Mais il est peu probable que l'on puisse répondre à cette demande sans faire appel à l'approvisionnement énergétique de la Russie, ont averti les experts. Le secrétaire général de l'OPEP, Mohammad Barkindo, a déclaré qu'il n'y avait pas assez de capacité de réserve dans le monde pour compenser la perte du pétrole russe.

Les analystes de JP Morgan Chase & Co et de Bank of America ont prédit que le pétrole pourrait atteindre 185 à 200 dollars le baril si les exportations de pétrole de la Russie sont largement rejetées.

Les législateurs américains ont demandé l'interdiction du pétrole russe, mais l'administration du président Joe Biden n'a sanctionné que les pétroliers russes, ce qui a conduit les maisons de commerce et les raffineurs à éviter les approvisionnements transportés par les pétroliers russes Sovcomflot.

La Grande-Bretagne et le Canada ont également interdit aux navires ou au pétrole russes d'accoster dans leurs ports en signe de protestation contre l'invasion de l'Ukraine par Moscou. La Russie qualifie ses actions en Ukraine d'"opération spéciale".

Les défenseurs américains et canadiens du pétrole ont demandé à M. Biden de cesser de favoriser les énergies renouvelables au détriment des combustibles fossiles, de relancer les projets d'oléoducs et de gazoducs et de mettre à l'écart les enchères de forage pétrolier et gazier.

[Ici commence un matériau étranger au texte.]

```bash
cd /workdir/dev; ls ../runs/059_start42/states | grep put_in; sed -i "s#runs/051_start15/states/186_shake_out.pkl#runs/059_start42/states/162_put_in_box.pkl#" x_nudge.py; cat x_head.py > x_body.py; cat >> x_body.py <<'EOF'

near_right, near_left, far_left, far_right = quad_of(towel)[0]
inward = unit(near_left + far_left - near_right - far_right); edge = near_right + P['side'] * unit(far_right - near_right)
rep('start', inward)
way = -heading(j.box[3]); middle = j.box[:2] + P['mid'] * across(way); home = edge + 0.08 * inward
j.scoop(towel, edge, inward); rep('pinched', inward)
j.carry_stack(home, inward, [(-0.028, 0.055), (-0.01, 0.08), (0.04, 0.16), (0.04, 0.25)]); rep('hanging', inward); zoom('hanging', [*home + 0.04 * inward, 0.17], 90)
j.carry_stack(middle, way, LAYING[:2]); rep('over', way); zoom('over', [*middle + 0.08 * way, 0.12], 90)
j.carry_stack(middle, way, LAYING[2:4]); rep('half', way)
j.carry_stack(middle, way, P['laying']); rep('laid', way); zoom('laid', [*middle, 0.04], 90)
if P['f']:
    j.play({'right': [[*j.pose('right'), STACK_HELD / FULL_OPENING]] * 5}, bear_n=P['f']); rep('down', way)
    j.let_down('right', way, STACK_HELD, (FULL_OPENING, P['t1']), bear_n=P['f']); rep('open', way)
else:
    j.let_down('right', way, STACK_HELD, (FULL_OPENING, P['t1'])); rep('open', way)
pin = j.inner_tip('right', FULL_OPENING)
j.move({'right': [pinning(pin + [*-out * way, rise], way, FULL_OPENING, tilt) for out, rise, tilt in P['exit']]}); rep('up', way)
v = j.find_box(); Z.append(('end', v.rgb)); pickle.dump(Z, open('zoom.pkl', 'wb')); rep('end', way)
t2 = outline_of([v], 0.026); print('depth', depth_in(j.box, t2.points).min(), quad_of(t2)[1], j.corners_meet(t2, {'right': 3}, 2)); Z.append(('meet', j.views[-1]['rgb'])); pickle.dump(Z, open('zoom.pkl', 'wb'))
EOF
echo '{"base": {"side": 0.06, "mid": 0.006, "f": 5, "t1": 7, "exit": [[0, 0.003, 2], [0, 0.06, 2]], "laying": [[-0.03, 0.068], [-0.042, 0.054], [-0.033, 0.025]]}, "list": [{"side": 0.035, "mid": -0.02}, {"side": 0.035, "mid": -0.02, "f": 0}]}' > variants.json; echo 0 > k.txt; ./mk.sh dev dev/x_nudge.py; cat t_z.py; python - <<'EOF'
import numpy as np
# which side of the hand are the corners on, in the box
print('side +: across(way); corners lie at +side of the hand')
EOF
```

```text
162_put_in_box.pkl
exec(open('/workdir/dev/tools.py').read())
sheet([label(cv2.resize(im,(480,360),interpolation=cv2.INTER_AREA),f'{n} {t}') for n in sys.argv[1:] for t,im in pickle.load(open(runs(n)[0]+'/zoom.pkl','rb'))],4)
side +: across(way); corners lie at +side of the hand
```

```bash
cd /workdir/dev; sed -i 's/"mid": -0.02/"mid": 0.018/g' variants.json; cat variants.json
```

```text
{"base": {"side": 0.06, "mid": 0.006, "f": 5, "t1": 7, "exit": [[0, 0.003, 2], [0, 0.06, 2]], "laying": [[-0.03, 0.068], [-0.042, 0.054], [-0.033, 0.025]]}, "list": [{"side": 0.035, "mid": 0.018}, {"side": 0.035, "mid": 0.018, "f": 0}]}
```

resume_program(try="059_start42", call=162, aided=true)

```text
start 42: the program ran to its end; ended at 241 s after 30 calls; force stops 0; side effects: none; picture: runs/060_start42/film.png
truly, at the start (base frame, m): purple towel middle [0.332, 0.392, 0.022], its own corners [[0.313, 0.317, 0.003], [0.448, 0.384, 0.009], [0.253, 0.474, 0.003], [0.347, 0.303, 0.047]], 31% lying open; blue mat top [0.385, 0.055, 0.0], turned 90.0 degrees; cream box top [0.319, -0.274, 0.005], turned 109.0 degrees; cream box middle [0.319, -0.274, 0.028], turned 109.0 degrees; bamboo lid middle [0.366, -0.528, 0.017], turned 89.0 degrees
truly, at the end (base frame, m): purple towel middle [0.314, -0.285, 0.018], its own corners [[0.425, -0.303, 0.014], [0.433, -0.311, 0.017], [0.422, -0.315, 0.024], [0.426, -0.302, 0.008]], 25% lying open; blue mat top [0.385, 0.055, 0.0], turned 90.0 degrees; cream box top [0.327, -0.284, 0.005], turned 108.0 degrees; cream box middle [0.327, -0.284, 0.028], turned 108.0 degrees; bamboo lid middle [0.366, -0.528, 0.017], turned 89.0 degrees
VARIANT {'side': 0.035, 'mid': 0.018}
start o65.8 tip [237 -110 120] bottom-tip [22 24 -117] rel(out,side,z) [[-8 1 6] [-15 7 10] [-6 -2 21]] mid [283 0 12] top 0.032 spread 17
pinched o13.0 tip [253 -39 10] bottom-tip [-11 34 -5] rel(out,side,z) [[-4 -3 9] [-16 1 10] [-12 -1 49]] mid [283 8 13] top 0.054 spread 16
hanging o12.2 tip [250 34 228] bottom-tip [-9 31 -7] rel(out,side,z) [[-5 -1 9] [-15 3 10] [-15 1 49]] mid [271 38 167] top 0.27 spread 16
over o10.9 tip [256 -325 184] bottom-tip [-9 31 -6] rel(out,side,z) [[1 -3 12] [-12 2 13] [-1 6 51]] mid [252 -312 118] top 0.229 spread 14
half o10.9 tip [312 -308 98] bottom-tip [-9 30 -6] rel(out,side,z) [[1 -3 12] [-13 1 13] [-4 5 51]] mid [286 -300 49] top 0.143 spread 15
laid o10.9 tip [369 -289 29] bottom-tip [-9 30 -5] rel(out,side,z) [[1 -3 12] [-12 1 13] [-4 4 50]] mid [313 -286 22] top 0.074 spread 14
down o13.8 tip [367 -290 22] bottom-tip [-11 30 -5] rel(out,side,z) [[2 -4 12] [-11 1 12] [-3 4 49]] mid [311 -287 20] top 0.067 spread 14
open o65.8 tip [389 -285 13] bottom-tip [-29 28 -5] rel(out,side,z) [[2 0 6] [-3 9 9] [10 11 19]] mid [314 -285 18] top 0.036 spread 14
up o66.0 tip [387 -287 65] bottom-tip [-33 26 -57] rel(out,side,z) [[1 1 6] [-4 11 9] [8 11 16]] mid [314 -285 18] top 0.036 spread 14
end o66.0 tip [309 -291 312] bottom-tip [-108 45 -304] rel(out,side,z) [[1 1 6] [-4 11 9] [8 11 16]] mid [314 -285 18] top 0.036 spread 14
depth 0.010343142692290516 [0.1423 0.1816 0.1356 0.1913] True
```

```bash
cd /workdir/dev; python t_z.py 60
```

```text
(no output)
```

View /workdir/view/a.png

Les producteurs peuvent augmenter leur production si l'administration approuve des projets qui sont "déjà dans la file d'attente mais qui ont été largement retardés", a déclaré Brigham McCown, fondateur du groupe commercial Alliance for Innovation and Infrastructure, et ancien directeur d'Alyeska Pipeline en Alaska.

"Si les prix de l'énergie continuent de monter en flèche, nous assisterons à une pression inflationniste importante qui entraînera à son tour une destruction potentielle de la demande. Je ne pense pas que cela se produise du jour au lendemain, mais il est clair que dans les deux mois à venir, notre économie va être fortement touchée", a-t-il averti.